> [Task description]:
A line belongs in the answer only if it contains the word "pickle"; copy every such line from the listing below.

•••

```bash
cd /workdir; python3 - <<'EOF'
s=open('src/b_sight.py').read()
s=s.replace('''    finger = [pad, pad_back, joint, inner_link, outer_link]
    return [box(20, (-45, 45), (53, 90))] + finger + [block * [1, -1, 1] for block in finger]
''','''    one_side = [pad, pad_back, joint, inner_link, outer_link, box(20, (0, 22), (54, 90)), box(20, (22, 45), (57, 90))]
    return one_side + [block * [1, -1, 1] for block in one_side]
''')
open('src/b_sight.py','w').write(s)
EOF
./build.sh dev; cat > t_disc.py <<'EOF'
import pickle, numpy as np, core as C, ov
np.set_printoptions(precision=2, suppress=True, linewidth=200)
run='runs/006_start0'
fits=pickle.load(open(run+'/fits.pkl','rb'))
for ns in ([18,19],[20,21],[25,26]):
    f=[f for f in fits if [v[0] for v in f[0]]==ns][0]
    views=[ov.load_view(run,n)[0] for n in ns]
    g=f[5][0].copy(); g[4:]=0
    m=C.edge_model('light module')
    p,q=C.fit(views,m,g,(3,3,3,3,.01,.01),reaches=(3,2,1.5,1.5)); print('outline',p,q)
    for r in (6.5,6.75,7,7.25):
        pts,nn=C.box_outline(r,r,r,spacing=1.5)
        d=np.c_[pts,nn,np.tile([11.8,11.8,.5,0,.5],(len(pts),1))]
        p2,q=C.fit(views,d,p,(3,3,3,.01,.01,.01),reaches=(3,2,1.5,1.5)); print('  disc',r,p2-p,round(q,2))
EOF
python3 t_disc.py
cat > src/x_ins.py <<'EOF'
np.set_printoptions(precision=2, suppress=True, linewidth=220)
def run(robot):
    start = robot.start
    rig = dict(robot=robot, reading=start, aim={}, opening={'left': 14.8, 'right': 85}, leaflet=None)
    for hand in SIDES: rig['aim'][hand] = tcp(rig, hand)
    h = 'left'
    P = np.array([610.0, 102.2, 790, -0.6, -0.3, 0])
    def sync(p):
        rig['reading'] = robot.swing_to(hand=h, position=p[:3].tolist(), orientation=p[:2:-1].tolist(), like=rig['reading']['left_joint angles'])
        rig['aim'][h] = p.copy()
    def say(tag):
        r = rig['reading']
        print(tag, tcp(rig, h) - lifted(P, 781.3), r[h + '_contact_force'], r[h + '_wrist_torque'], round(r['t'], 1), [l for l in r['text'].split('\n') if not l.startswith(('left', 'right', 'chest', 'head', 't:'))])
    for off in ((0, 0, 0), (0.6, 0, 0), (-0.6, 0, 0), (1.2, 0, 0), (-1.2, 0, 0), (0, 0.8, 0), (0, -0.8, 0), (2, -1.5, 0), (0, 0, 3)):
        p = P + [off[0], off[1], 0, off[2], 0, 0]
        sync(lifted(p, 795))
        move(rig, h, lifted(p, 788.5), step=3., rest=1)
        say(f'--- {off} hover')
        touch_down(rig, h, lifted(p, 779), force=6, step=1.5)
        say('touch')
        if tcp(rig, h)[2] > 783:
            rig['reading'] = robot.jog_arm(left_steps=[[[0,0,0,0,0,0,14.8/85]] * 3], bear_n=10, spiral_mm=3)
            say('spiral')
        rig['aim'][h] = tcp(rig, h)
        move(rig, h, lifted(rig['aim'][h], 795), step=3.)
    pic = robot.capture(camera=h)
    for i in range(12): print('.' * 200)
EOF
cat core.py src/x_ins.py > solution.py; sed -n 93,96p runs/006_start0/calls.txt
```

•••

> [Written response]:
import pickle, numpy as np, core as C, ov
fits=pickle.load(open(run+'/fits.pkl','rb'))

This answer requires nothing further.